We did a final push to have a baby biologically, which ended in a hysterectomy in May 2019 -- almost a year to the day of my own mother's death. This ended a multi-year hell of infertility and debilitating adenomyosis that caused anemia so bad I needed weekly iron infusions.
When you spell it out, it sounds like a lot. It WAS a lot. But the compound nature of trauma is complicated. It's hard to process anything when the hits keep coming. I was really good at surviving...until I wasn't. I just couldn't find the energy. I felt like I lost my voice.
I beat myself up over this so much. You have no idea -- I felt like I was letting the climate movement down, on top of all the collaborators and everyone else who needed me to keep functioning. I felt like such a failure, empty pages staring at me while my inbox spilled over.
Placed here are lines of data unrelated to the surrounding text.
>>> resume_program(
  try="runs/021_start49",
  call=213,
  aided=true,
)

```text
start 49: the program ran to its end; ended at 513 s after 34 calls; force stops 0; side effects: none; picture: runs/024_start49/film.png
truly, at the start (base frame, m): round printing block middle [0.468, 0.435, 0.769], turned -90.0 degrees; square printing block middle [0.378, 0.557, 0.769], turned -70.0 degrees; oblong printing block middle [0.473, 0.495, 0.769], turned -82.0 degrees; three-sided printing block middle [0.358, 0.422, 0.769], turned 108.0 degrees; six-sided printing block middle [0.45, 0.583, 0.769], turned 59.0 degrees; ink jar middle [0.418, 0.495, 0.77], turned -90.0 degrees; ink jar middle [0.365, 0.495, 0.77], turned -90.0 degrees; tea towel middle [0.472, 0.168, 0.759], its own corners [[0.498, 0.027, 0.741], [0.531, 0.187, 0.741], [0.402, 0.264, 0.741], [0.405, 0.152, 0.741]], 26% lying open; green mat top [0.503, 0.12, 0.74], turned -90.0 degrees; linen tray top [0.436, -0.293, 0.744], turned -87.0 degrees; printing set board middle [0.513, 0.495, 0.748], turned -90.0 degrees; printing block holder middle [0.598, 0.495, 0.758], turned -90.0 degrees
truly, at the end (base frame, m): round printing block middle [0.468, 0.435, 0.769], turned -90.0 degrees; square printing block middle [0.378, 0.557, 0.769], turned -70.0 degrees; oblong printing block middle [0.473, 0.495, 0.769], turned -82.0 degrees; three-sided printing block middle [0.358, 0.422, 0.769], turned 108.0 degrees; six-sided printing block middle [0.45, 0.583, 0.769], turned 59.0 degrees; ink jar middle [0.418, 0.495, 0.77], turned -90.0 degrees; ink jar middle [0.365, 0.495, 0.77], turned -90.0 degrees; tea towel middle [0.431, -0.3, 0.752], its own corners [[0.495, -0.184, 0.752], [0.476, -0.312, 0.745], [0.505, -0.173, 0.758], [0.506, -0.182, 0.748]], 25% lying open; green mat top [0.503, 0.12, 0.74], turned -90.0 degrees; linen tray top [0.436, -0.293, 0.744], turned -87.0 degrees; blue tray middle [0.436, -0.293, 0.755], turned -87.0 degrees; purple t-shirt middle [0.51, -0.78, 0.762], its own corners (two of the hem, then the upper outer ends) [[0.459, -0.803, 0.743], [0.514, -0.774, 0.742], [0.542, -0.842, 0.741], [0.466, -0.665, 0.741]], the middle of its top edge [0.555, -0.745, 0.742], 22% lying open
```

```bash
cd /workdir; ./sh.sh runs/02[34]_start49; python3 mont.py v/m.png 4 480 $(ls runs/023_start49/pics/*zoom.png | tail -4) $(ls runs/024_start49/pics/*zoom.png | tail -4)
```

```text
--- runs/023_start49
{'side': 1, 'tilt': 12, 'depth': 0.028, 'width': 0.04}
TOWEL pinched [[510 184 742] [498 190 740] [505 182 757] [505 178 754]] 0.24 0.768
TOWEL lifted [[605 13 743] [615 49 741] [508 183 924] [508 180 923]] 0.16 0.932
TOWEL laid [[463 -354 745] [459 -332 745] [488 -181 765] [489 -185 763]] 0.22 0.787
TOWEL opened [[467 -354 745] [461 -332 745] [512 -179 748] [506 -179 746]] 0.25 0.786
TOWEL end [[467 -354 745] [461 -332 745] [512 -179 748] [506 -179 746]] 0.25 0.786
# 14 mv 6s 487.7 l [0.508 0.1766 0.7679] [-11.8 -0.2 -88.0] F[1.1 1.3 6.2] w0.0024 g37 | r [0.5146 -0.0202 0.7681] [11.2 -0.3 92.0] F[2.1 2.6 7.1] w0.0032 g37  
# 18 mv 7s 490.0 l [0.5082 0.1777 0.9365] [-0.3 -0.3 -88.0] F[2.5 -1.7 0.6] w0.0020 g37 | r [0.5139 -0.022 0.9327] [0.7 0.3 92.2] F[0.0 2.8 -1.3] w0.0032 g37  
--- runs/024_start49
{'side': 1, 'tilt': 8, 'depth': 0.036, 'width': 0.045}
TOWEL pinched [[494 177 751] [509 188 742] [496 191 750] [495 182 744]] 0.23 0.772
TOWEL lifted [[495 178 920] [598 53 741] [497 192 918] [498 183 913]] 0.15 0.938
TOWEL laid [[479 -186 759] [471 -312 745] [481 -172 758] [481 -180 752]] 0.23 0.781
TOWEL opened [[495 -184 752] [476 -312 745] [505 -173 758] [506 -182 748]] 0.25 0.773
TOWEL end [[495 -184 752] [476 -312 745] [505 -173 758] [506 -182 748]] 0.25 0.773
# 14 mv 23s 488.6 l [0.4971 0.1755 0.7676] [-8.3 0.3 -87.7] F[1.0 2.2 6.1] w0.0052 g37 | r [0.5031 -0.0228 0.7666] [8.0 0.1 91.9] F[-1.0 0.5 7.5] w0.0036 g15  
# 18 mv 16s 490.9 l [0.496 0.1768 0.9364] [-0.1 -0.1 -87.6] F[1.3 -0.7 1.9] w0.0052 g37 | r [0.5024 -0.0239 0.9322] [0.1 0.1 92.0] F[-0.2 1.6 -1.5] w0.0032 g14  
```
My near-death experience definitely brought life and work into perspective, in ways that are still with me today. And I'll talk about those lessons one day, too. But I still felt like I was quiet about the things that I wanted to be loud about, because I couldn't find the words.
In retrospect, it's easy to say, don't be silly, of course you should take breaks and recharge, it's a marathon not a sprint -- better still, it's a relay, or a tag team match, and you can pass the baton/tag out and rest, etc. But in the moment? I felt like I had lost my joy.
I thought I'd never, ever find that spark again -- the ideas, the words, and the energy to express them in a voice that didn't stumble over itself and crack from misuse.
It's taken time. But it's coming back.
What's helped? Giving myself space to grieve, to name out loud what I went through. Finally breaking down in the ways I couldn't in that awful year. Therapy. Learning the difference between self-care and avoidance. Listening, reading, moving my body, and sitting with my thoughts.
All of this takes time. You have to get out of survival mode to a safe place where the processing can happen. Be prepared for the grief and pain to hit you months or even years after the trauma. That's your body protecting you until you're ready to do the work.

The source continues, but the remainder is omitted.